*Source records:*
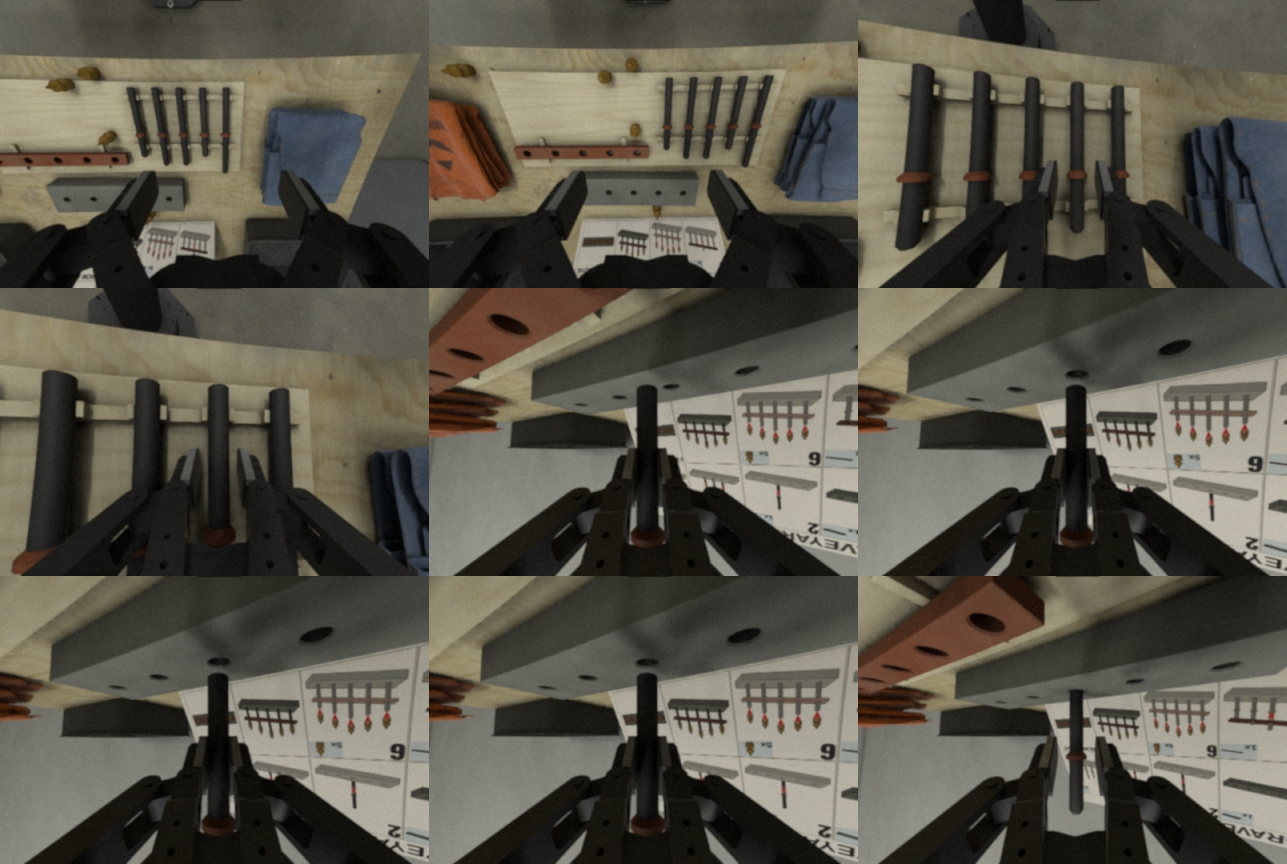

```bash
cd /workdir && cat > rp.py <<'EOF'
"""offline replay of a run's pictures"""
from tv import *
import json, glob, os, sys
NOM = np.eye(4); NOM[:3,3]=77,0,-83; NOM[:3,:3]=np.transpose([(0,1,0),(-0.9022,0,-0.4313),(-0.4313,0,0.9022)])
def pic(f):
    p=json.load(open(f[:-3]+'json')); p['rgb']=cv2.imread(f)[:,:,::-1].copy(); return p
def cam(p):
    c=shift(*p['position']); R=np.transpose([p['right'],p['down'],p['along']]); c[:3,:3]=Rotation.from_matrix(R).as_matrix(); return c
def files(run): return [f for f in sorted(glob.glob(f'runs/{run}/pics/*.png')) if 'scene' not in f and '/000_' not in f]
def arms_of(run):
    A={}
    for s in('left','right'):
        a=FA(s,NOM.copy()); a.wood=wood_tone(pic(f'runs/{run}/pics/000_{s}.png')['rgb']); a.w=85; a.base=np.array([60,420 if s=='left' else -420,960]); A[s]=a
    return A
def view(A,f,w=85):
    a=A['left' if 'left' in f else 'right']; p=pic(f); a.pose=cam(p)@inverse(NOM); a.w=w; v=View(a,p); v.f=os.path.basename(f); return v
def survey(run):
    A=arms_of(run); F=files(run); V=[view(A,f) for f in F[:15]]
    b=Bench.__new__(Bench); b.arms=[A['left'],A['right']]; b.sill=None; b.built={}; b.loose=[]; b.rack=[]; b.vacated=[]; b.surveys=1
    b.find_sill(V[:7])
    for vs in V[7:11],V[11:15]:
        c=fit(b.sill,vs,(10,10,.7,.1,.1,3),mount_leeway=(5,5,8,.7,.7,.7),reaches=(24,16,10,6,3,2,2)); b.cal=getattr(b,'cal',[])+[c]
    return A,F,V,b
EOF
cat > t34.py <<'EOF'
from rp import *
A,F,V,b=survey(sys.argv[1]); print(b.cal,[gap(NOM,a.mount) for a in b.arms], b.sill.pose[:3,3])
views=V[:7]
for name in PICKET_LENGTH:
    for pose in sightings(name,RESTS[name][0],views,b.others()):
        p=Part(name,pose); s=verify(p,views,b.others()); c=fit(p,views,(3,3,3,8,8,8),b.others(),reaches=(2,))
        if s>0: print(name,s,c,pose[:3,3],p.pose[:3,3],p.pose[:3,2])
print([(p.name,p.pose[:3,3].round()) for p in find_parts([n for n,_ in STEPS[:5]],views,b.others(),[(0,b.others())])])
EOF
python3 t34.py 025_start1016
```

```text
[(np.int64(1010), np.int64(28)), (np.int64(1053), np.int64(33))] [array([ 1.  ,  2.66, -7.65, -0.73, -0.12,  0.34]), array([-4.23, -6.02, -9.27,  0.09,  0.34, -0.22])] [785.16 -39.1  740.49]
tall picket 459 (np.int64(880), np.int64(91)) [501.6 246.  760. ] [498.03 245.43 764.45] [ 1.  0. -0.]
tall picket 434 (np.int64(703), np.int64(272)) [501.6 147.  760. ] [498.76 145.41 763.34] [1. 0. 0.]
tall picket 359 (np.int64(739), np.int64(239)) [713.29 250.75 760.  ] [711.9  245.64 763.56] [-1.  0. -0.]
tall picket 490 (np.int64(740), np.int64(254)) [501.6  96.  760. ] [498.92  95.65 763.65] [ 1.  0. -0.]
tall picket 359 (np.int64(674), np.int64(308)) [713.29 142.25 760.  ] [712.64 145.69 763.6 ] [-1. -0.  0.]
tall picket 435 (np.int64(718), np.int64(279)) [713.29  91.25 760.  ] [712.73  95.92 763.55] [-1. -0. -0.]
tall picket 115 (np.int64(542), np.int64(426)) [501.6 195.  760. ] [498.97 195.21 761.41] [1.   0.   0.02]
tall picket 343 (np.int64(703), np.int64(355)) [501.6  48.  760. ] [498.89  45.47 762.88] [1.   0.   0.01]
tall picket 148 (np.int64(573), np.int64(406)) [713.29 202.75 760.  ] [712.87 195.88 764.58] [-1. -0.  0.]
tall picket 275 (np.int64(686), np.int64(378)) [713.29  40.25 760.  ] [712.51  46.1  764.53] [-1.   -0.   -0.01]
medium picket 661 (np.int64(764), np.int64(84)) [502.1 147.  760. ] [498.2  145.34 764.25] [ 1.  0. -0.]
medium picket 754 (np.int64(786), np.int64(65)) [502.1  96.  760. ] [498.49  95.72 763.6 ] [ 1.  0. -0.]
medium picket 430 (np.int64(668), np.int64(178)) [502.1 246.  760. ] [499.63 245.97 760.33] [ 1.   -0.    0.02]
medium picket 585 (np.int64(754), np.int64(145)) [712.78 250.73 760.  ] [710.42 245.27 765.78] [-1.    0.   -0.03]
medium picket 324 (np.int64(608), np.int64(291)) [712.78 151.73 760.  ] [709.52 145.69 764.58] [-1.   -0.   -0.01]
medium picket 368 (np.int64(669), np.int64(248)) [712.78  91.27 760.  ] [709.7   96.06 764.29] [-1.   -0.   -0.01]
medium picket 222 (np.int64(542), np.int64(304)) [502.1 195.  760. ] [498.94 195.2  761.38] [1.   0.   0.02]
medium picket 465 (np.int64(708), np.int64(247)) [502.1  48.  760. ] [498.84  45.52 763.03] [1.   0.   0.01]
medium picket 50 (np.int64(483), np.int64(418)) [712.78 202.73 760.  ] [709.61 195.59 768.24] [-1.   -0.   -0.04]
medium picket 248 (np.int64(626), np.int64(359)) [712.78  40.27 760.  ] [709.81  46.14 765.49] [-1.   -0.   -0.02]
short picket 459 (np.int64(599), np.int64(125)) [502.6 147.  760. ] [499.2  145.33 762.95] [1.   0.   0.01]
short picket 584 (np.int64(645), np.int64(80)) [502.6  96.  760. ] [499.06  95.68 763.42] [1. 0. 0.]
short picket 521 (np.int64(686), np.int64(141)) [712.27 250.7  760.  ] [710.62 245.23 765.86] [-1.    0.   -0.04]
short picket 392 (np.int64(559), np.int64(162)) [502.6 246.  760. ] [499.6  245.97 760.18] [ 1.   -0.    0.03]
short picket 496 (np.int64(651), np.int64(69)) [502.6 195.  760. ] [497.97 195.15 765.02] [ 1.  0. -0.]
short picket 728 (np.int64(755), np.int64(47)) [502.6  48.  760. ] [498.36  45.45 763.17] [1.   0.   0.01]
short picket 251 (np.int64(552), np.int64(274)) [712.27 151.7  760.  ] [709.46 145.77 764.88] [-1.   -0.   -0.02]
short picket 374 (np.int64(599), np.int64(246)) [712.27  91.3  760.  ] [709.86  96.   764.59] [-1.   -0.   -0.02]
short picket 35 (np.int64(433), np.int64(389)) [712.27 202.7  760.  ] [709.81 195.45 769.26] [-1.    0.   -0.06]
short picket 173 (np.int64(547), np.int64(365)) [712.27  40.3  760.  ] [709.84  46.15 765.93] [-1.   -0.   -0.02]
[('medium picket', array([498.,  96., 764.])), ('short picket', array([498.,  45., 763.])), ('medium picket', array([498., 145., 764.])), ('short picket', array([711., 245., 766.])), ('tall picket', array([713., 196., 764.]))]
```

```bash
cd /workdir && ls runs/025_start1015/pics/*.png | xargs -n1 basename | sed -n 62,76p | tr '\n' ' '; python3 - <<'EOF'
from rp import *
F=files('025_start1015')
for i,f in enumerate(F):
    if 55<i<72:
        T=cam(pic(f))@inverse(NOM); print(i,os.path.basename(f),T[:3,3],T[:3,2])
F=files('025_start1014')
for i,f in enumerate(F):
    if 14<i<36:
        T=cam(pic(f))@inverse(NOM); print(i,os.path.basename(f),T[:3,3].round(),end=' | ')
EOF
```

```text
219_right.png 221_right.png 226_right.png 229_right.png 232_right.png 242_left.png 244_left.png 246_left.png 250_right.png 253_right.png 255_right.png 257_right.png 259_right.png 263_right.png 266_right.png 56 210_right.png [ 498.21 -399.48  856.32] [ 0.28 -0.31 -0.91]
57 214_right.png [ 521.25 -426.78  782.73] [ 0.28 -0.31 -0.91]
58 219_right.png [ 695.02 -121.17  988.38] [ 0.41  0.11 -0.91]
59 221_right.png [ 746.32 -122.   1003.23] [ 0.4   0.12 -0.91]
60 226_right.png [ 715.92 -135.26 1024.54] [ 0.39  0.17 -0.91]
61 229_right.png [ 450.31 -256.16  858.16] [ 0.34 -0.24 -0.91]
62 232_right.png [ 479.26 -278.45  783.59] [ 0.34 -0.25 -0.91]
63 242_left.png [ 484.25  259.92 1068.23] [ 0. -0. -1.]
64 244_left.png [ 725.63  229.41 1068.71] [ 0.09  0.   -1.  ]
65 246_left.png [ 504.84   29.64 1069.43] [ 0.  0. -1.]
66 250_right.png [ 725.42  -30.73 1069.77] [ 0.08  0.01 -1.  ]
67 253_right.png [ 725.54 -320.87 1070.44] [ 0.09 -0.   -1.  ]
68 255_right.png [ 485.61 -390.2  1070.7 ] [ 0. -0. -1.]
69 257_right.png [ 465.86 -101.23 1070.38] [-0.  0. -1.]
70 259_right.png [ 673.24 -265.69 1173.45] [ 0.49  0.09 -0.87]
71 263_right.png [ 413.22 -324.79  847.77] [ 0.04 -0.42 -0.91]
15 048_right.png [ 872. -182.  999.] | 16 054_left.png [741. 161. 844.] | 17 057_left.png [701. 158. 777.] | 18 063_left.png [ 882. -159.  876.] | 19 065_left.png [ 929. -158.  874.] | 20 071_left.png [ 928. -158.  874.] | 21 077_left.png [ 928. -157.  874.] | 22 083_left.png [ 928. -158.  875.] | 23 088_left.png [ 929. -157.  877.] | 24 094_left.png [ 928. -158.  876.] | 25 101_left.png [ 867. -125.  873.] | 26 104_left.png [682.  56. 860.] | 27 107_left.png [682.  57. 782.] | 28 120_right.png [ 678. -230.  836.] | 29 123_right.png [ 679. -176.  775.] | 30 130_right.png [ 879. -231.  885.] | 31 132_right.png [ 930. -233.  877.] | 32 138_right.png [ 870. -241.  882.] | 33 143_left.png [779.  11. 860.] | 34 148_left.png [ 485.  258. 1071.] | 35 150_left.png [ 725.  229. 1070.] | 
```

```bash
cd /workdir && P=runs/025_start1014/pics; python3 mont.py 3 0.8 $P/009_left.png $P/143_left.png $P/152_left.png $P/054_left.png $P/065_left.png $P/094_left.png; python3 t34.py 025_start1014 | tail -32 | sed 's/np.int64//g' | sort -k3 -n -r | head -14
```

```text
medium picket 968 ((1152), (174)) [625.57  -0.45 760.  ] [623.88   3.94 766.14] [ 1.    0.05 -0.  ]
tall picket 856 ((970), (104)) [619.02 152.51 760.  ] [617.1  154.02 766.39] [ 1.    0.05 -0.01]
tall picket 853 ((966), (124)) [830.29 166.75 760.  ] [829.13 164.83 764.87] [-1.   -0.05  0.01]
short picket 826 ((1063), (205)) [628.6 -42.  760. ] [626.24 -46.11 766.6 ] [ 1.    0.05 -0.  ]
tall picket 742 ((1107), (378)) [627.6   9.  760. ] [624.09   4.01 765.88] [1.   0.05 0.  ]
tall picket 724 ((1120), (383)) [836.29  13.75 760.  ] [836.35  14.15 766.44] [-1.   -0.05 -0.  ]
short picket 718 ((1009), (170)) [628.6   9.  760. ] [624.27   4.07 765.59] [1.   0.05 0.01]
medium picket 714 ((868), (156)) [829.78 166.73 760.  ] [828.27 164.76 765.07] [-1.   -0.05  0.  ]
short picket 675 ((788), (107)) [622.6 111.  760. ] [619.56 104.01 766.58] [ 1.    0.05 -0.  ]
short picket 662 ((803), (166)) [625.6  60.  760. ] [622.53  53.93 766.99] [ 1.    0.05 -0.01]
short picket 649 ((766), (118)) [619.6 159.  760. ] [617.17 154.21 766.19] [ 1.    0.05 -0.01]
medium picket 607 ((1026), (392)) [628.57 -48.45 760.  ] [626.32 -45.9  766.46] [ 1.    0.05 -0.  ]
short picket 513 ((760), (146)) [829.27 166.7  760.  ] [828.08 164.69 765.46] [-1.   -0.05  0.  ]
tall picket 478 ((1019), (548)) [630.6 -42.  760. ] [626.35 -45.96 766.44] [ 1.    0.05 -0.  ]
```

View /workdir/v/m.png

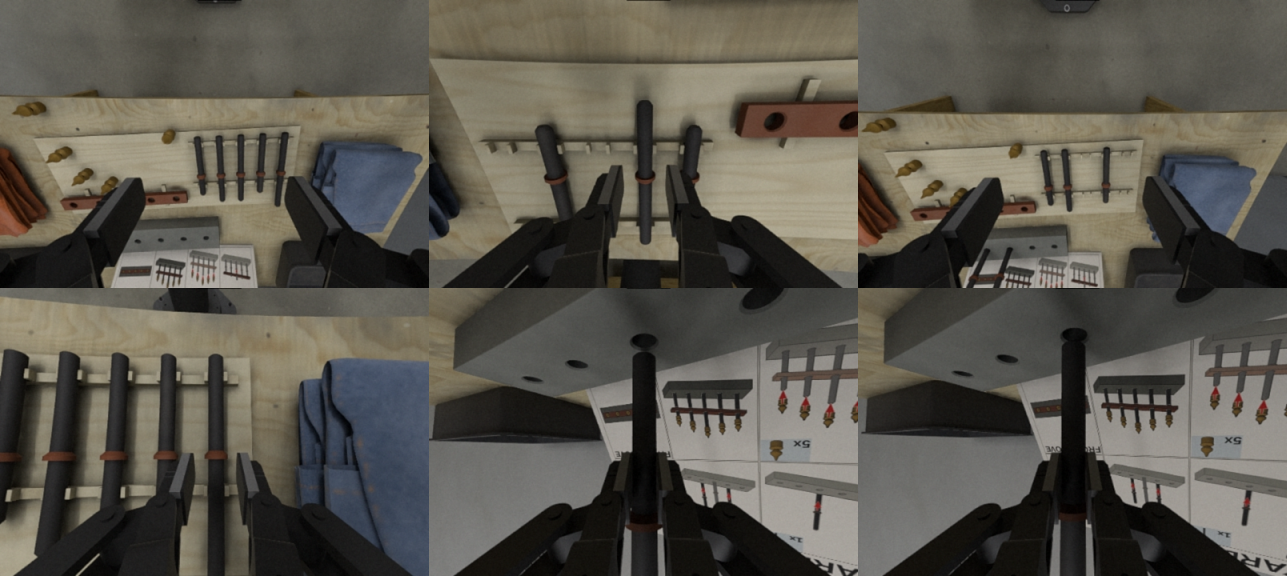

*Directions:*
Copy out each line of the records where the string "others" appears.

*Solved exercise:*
    for pose in sightings(name,RESTS[name][0],views,b.others()):
        p=Part(name,pose); s=verify(p,views,b.others()); c=fit(p,views,(3,3,3,8,8,8),b.others(),reaches=(2,))
print([(p.name,p.pose[:3,3].round()) for p in find_parts([n for n,_ in STEPS[:5]],views,b.others(),[(0,b.others())])])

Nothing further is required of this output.